Luca Olivetti wrote:
En/na Luiz Americo Pereira Camara ha escrit:
- ApplyUpdates error handling: Error is handled just does not follows
the exception model. Check if ApplyUpdates is false. If so check
ReturnCode (see sqlite docs for values) and ReturnString values.
I understand and appreciate the KISS concept, but that's not the
behaviour I would expect from a dataset descendant.

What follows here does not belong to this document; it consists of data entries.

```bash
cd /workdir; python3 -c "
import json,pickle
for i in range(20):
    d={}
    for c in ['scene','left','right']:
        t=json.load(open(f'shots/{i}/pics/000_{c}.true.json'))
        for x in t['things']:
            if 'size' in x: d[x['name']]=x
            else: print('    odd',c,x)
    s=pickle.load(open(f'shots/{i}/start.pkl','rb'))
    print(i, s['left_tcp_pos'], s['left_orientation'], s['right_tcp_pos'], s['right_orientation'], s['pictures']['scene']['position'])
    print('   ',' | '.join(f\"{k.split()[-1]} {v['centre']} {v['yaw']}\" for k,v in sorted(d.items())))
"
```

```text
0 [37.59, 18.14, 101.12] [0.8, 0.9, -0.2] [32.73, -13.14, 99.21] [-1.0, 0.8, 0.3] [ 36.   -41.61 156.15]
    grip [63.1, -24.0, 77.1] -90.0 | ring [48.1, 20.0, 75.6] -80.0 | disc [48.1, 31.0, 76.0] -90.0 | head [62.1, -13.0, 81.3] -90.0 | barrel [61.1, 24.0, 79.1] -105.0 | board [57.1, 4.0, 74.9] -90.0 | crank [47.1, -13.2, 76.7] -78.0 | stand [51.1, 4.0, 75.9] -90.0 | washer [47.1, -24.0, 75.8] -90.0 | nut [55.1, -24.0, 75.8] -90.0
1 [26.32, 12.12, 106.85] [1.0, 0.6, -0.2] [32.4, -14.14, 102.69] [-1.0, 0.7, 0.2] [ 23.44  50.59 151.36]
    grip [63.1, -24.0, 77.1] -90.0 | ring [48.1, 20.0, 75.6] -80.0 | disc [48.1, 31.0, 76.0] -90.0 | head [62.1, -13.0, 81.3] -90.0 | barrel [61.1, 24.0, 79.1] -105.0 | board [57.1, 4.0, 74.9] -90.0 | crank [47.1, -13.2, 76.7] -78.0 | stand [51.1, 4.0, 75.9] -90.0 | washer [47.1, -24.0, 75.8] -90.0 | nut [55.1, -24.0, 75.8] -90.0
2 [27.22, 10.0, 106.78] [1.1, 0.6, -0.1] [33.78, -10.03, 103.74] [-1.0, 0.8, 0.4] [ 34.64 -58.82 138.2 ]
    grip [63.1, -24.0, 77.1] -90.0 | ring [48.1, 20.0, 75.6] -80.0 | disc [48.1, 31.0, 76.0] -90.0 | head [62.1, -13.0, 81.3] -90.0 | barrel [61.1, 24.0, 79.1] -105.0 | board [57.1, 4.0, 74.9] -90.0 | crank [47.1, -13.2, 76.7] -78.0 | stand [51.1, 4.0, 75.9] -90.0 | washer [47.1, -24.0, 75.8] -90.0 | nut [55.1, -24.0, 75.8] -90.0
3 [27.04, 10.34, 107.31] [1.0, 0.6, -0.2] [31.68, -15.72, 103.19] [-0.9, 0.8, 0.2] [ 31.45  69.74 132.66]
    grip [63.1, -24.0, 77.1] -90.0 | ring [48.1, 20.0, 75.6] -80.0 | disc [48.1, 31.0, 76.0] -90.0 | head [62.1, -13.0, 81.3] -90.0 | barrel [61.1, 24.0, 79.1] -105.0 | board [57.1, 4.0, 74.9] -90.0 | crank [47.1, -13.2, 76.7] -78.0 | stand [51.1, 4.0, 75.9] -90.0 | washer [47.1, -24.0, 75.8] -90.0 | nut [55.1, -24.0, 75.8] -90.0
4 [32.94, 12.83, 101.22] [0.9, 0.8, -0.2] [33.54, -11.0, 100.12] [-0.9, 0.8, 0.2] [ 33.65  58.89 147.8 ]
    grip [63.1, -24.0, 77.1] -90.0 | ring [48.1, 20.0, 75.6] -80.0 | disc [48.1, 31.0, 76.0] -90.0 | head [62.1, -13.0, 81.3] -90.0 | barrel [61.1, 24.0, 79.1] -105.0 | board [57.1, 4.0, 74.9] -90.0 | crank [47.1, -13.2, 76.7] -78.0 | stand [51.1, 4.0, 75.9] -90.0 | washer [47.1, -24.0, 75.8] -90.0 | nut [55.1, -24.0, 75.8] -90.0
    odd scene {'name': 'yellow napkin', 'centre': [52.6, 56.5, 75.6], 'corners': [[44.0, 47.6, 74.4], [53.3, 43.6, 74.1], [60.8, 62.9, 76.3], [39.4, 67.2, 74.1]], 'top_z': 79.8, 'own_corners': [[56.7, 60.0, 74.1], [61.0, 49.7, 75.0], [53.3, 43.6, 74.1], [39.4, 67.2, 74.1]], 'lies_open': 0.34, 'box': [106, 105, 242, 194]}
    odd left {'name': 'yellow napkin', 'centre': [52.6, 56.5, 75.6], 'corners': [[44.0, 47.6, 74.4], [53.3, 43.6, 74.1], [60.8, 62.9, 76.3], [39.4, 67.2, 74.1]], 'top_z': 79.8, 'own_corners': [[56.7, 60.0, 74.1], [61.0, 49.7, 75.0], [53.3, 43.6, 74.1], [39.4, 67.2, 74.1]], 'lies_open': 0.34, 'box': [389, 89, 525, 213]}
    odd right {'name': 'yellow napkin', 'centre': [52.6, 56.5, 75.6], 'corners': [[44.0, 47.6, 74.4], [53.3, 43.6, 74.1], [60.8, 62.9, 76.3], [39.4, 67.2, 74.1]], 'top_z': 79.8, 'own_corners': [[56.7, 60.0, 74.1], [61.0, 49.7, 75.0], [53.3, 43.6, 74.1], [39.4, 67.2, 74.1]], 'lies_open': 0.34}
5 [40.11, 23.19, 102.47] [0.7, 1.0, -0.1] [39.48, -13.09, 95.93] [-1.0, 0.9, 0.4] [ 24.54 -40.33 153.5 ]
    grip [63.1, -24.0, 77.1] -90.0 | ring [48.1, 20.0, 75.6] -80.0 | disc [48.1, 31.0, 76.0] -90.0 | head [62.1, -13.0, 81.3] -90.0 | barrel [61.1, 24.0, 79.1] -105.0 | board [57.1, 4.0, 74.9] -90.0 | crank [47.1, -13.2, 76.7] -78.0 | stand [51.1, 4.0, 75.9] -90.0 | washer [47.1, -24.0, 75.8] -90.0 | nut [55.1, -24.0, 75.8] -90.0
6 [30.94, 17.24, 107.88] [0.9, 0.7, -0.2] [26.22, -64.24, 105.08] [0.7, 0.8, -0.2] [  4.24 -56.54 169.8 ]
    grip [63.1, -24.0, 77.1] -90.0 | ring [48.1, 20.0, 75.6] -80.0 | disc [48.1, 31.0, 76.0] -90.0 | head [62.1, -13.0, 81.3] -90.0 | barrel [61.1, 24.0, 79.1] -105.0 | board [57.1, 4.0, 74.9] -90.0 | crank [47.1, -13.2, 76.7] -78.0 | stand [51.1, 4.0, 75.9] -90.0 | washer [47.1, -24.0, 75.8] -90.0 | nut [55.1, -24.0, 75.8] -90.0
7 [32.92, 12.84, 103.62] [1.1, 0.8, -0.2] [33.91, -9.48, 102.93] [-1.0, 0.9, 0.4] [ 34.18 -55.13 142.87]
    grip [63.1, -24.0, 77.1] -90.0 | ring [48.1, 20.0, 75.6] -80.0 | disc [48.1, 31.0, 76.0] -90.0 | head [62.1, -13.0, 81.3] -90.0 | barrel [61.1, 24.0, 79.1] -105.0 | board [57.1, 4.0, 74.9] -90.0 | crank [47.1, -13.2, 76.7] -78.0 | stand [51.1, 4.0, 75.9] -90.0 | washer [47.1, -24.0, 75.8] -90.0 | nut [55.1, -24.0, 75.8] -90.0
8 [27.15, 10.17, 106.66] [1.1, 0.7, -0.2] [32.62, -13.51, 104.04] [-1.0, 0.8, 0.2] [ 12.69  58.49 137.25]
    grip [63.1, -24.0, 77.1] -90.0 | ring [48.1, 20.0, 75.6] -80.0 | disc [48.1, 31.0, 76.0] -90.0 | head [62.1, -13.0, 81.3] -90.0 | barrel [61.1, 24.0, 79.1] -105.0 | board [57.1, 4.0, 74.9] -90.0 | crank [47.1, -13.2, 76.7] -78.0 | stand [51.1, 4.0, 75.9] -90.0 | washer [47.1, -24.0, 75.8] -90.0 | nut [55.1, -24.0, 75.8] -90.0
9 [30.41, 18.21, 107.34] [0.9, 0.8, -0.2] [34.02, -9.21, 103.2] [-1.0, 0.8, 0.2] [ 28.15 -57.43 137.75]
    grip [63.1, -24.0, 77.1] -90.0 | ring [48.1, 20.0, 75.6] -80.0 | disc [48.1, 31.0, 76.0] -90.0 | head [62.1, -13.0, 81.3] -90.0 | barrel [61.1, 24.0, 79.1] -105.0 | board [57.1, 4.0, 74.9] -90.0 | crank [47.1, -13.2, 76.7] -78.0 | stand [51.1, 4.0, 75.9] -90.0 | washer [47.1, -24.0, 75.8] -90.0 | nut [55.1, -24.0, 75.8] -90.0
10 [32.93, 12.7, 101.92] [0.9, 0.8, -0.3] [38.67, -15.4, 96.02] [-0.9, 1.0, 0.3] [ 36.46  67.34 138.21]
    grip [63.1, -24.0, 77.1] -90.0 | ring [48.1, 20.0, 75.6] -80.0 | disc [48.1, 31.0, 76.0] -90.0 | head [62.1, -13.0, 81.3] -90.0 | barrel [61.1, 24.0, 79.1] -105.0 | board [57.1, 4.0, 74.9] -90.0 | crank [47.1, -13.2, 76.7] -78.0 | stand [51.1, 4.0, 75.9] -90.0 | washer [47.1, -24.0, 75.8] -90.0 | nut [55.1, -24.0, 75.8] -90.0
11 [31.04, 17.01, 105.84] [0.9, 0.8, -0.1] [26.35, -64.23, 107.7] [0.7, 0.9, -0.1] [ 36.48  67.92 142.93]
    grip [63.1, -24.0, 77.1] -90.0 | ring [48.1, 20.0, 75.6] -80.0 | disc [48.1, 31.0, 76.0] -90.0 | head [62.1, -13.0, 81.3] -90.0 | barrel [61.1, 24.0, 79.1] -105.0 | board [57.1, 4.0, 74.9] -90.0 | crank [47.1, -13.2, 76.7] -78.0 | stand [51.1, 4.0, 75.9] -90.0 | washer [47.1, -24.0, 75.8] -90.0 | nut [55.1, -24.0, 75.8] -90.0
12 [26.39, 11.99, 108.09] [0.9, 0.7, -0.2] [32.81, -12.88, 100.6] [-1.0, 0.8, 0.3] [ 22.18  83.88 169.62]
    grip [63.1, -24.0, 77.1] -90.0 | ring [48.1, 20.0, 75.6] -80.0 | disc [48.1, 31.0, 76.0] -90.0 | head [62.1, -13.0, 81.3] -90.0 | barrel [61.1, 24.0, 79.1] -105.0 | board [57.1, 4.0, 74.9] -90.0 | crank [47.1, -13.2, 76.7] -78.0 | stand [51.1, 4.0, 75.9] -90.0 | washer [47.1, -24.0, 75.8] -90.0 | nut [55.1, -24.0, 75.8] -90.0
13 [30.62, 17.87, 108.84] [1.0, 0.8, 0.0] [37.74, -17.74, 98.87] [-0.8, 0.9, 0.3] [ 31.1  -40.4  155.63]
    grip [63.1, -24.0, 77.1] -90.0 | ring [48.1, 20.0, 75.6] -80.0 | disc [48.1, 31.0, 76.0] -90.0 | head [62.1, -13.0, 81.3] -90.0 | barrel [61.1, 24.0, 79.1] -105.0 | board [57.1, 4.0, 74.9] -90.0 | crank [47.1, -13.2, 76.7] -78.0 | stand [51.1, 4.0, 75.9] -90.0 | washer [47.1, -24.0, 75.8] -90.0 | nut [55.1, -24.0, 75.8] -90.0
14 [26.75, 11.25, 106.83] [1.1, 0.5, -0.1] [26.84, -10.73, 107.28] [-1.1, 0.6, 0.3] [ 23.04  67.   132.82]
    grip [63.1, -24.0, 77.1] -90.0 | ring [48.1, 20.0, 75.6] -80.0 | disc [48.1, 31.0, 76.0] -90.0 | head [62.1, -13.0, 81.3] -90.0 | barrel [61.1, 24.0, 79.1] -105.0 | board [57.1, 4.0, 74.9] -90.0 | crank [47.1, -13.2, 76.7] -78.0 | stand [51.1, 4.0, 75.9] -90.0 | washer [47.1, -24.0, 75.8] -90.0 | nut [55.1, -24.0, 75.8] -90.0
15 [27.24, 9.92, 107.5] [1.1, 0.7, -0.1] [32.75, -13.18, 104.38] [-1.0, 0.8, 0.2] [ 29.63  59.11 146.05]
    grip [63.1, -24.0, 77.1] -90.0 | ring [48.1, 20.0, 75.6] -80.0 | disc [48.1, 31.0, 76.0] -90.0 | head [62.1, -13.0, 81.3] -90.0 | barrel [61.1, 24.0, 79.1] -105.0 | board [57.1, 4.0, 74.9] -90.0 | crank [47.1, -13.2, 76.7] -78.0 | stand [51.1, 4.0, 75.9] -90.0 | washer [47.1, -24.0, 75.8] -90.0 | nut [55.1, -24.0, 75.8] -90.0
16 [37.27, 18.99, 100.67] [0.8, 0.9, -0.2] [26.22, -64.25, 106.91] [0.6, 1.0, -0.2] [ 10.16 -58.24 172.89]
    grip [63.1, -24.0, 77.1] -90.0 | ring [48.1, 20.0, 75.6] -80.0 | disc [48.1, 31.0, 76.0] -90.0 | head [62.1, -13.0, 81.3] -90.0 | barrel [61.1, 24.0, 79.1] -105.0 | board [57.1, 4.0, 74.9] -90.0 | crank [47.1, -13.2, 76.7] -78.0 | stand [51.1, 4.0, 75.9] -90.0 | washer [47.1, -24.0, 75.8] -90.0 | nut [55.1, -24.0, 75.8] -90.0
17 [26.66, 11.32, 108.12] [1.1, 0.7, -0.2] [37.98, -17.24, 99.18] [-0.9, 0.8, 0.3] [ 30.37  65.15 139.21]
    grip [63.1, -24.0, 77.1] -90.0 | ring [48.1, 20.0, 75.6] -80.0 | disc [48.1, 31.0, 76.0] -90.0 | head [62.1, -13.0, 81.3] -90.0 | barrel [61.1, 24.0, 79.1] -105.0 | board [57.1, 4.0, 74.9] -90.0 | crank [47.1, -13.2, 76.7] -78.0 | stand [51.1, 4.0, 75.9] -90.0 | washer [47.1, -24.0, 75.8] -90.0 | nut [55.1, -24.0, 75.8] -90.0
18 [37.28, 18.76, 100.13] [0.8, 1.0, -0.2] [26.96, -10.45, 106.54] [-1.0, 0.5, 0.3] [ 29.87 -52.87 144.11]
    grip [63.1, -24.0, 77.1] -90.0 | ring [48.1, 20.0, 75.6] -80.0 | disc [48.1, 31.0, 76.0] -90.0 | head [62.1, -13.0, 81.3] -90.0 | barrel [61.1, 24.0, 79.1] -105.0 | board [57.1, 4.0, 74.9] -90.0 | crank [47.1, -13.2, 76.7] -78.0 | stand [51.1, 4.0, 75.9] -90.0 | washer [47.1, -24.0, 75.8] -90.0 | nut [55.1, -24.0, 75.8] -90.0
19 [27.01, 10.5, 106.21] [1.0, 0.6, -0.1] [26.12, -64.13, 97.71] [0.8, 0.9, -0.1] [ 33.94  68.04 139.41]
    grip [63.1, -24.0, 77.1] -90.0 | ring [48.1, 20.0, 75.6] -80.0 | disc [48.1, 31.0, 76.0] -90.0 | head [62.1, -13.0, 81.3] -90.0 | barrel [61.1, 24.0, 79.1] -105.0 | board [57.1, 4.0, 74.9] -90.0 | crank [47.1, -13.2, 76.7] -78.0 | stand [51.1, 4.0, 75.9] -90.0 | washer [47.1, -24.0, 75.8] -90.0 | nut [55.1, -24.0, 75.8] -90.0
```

Your approach is good enough only when you're controlling completely
data access in code (which is most of the times, but not always, the
correct thing to do), if you just want to write a quick'n'dirty data
entry application where you just wire up a datasource with, e.g., a db
grid and let the tool kit take care of the rest, with the exception
model the user at least get a meaningful error message, with your
implementation of ApplyUpdates the error is silently ignored and the
data is still visible on the dbgrid.
And even if you check the result of ApplyUpdates, if there are more
than 400 changes and the error only occurs in the first transaction I
think it will be silently ignored.
This is a flaw and will be fixed.
Raising an exception would not help here since the data would still be
there (in the grid).
- Primary key handling: sqliteds automatically handles primary key in
two ways. First add a AutoInc field to the table (Using
FieldDefs.Add/CreateTable) and sqliteds will ensure it will always be
unique and not null without user intervention. Second, if you have a
integer field as primary key set AutoIncrementKey to true and
PrimaryKey to the field name.
Ok, I didn't set AutoIncrementKey to true. Now I tried it and the
result is that I cannot edit the key in the dbgrid, I suppose that if
I want to allow manual insertion of a primary case I have to manage
that by myself.
Another test I did, is to leave AutoIncrementKey to false and try to
deliberately insert a duplicate of the primary key. Even if I check
the result of ApplyUpdates and use it to display a message, the
"wrong" rows are still visible in the dbgrid, then subsequent updates
succeed (without writing the data, since the dataset forgot about the
changes) and the wrong data is still visible in the grid. Ok, I can
refetch the
Just call Delete in AfterPost. Or in TField.OnChange change the field
value to one that you want or call Cancel (the last is not sure if will
work).
data in case of errors, but that's not really KISS anymore.
You must agree that you are not following KISS philosophy in your
program (maybe a requirement). How it is cover the most common user
cases and let the corner cases to the developer creativity.
See as a balance between features/code size.
Anyway, for more featured, you can use ZeosLib which is by far the most
complete database layer in fpc or even SqlitePass that has more options.